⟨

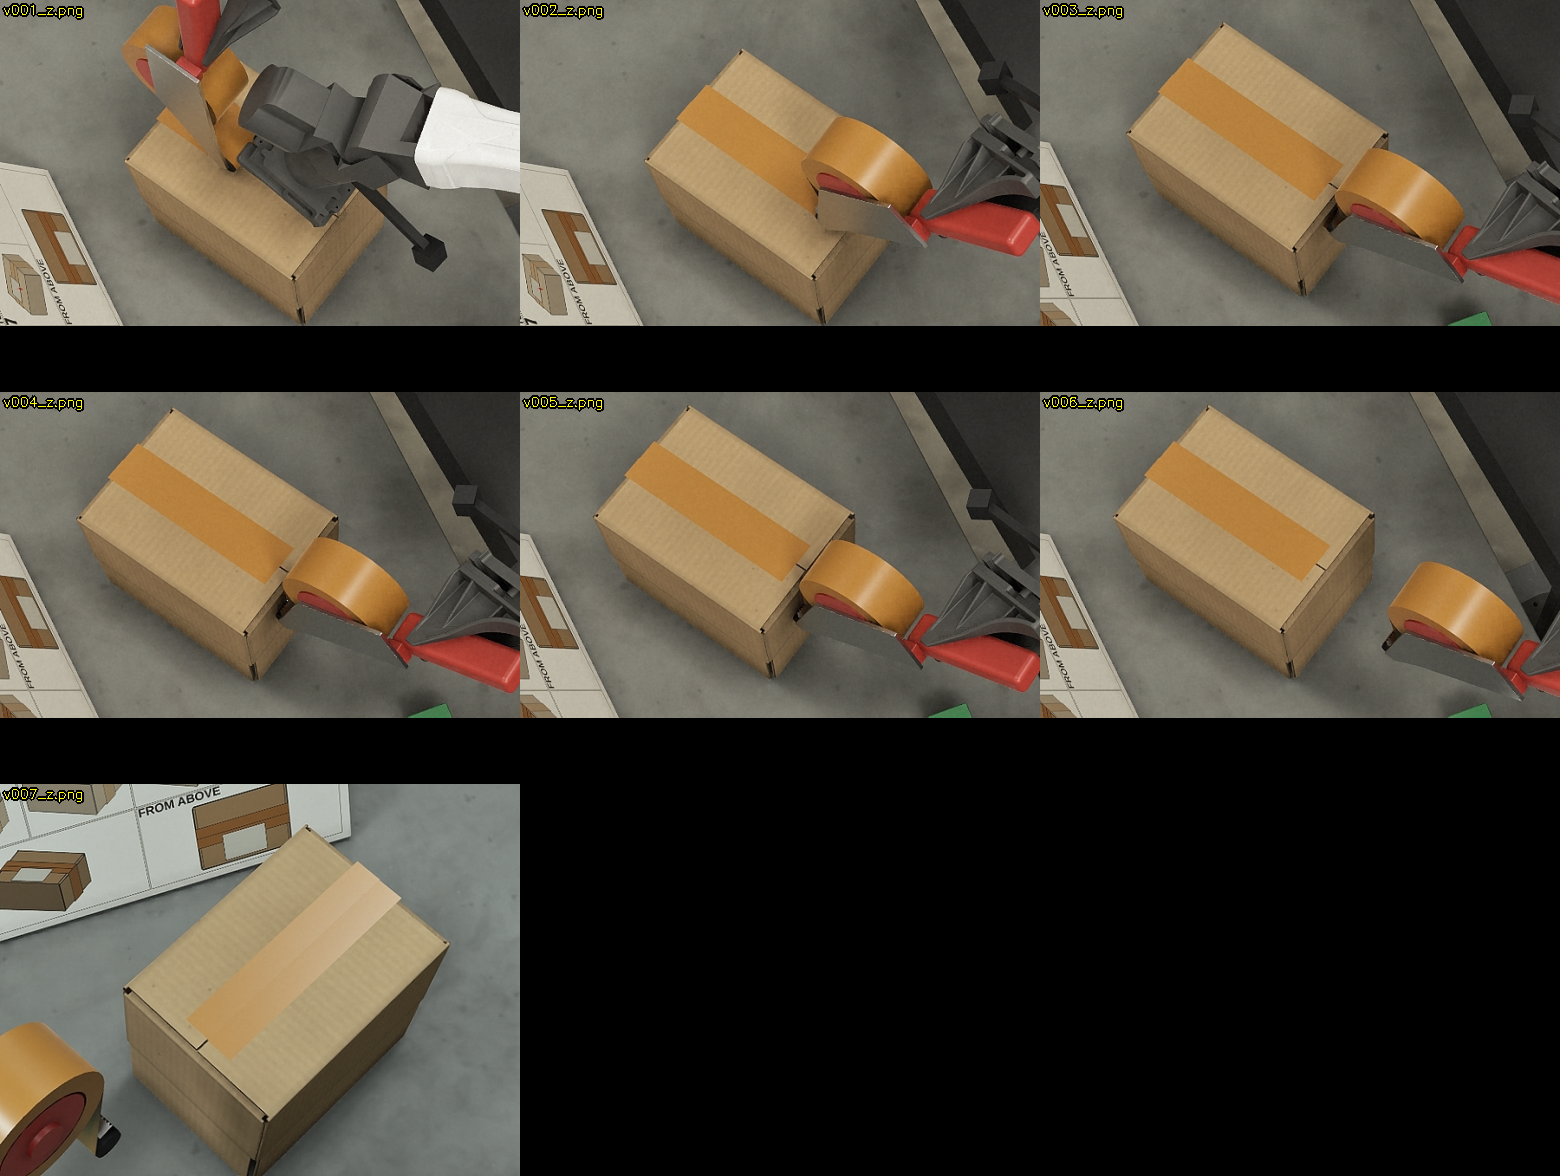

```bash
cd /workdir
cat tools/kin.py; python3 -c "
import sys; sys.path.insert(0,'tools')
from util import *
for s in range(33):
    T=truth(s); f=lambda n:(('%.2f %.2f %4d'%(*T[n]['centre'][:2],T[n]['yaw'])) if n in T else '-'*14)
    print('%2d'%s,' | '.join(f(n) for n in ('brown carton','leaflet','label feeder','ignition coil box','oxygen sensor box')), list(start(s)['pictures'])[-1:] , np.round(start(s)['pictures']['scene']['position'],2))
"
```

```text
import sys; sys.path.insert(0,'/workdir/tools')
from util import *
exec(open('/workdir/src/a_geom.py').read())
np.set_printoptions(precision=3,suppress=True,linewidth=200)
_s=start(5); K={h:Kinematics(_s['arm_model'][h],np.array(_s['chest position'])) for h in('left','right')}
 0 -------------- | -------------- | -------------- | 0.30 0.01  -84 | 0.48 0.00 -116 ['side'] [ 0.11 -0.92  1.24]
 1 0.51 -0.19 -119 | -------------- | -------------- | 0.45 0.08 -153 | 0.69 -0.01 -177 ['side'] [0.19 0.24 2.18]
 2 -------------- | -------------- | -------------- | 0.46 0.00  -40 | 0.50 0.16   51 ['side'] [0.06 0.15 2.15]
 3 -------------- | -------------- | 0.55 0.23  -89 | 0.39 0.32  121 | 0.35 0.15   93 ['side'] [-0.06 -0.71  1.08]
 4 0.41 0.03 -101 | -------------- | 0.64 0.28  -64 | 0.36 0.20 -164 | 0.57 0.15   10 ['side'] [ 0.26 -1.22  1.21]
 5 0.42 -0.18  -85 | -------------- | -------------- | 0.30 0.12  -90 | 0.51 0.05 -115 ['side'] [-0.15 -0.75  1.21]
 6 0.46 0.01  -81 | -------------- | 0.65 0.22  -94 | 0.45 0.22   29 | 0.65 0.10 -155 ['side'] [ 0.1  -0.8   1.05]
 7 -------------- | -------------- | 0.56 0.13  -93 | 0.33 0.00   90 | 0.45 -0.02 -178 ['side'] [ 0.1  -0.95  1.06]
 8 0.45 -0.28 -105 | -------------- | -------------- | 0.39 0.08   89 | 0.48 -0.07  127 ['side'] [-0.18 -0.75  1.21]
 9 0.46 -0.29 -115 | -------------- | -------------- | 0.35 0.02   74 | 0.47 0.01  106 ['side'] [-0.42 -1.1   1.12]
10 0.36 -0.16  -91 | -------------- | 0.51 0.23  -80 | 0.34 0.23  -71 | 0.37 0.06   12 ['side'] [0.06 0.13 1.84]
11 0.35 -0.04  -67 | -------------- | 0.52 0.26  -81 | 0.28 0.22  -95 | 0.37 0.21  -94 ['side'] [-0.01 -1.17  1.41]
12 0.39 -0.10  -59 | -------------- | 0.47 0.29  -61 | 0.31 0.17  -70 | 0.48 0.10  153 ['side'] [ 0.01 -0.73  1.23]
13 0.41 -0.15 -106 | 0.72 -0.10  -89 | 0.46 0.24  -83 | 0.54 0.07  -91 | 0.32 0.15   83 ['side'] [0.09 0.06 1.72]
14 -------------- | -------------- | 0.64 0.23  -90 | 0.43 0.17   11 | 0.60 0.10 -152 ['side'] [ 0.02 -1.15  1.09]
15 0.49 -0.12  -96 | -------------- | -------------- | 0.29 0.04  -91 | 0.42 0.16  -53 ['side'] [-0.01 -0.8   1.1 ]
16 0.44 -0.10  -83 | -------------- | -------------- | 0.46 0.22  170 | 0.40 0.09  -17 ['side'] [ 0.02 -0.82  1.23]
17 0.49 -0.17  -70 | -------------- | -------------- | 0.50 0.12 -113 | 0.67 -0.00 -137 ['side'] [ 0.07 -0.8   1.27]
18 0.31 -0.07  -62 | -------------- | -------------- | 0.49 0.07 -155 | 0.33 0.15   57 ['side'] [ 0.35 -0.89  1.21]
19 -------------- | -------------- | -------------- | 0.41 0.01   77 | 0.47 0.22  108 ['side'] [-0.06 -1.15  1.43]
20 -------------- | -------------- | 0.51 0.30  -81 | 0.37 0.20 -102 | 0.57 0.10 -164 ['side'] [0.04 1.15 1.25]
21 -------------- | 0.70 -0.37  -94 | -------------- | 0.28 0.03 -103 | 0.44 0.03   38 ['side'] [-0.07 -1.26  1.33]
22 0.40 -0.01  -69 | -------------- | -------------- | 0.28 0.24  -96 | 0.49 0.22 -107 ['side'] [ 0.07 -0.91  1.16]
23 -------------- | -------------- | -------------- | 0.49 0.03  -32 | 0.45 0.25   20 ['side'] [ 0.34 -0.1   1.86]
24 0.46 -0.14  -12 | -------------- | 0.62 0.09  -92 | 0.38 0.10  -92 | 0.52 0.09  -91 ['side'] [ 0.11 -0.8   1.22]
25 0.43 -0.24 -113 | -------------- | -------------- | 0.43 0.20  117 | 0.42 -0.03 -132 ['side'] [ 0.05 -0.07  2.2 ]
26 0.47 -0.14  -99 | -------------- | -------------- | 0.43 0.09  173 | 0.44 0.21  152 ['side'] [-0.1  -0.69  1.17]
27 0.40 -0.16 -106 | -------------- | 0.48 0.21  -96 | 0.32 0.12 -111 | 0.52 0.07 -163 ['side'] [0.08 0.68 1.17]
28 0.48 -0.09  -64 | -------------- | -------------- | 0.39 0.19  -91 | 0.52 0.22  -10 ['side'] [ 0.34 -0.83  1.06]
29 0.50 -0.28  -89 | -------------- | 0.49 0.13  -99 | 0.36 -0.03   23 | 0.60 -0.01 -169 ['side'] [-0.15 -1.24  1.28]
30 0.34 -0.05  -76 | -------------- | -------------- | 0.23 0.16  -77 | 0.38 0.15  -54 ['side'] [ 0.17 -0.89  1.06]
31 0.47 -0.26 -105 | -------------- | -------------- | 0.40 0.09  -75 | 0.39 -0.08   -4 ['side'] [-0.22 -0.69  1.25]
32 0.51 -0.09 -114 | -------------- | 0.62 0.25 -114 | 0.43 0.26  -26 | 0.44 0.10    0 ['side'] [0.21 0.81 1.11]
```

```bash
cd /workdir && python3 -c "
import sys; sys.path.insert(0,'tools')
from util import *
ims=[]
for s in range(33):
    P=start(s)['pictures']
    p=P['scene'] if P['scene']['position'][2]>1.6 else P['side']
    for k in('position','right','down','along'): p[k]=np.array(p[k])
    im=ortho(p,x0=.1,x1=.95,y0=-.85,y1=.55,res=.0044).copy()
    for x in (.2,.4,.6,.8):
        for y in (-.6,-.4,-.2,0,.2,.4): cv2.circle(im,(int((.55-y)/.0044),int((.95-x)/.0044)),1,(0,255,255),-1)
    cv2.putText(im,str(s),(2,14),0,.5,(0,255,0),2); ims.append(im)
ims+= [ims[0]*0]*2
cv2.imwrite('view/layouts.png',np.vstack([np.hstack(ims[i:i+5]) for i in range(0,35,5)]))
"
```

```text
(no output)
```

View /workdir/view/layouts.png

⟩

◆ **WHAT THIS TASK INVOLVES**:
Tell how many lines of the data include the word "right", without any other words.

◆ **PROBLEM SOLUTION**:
2